For 2001 plan years, the U.S. Department of Labor, the Pension Benefit Guarantee Corporation, and the Internal Revenue Service will now allow employee benefit plans to report investments made through participant-directed brokerage accounts as a single line item on the Schedule H of the Annual Return/Report Form 5500, rather than by type of asset on the appropriate line item for the asset category (e.g., common stocks, mutual funds). However, the assets must not be loans, partnership or joint-venture interests, real property, employer securities, or investments that could result in a loss in excess of the account balance of the participant or beneficiary who directed the transaction. Presently, this alternative reporting feature for participant-directed brokerage account investments is available only for 2001.

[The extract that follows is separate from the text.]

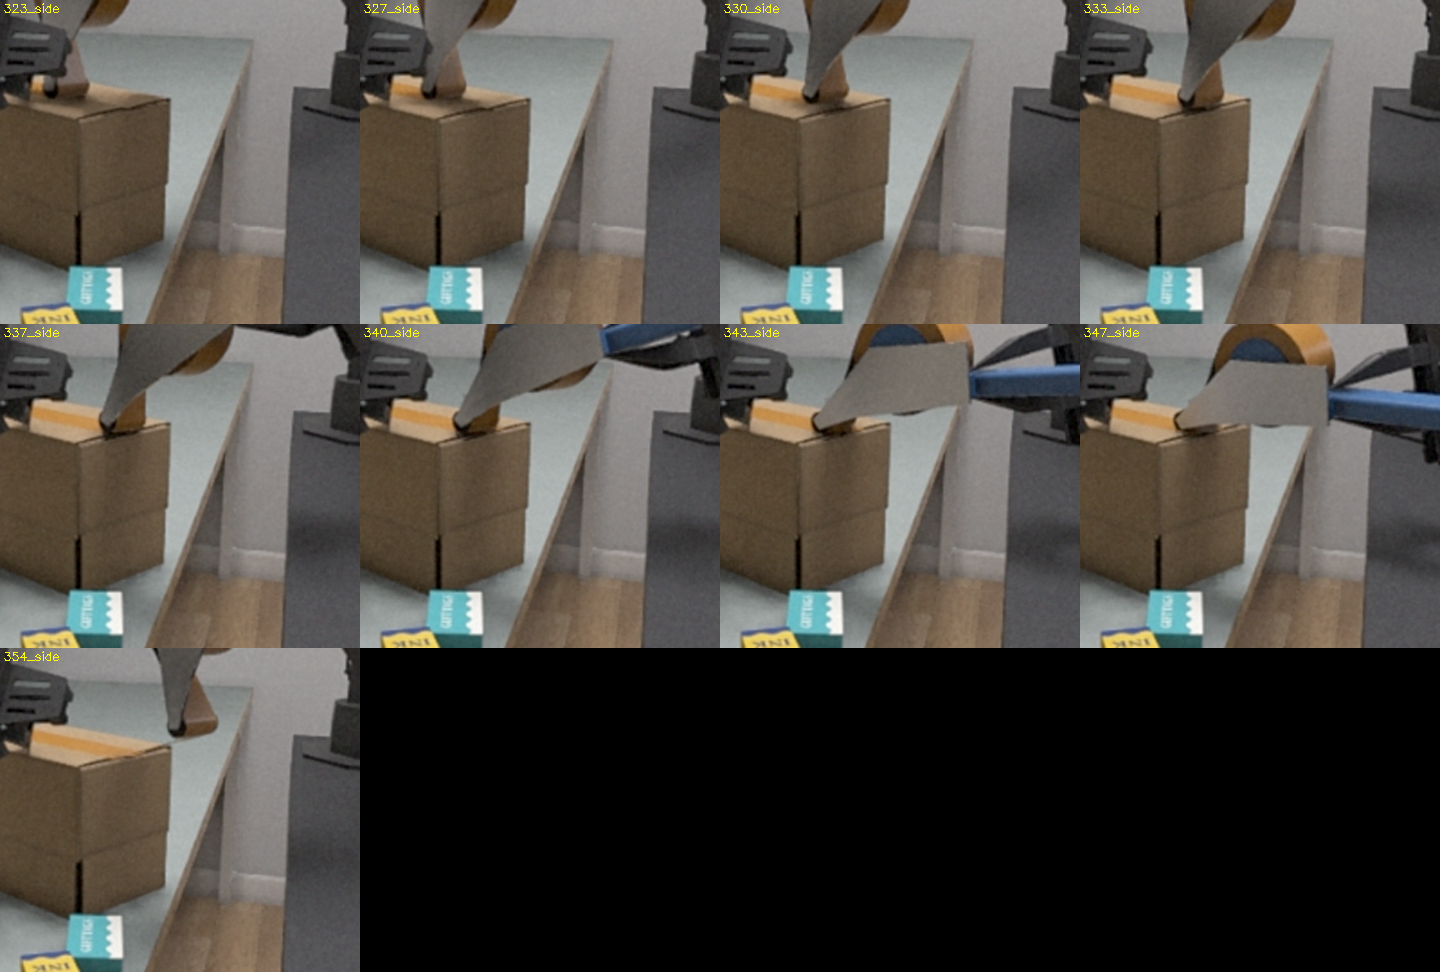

This recent change creates an issue with investment reporting in plan financial statements because GAAP requires the following:

* Identification of investments representing 5% or more of plan net assets in the plan's footnotes. (EBP Guide paragraph 3.28g).

* Reporting of investment income by account type in the statement of changes in net assets or the footnotes.

* Reporting of net appreciation/depreciation by investment type in the plan's footnotes. (EBP Guide paragraph 3.25a).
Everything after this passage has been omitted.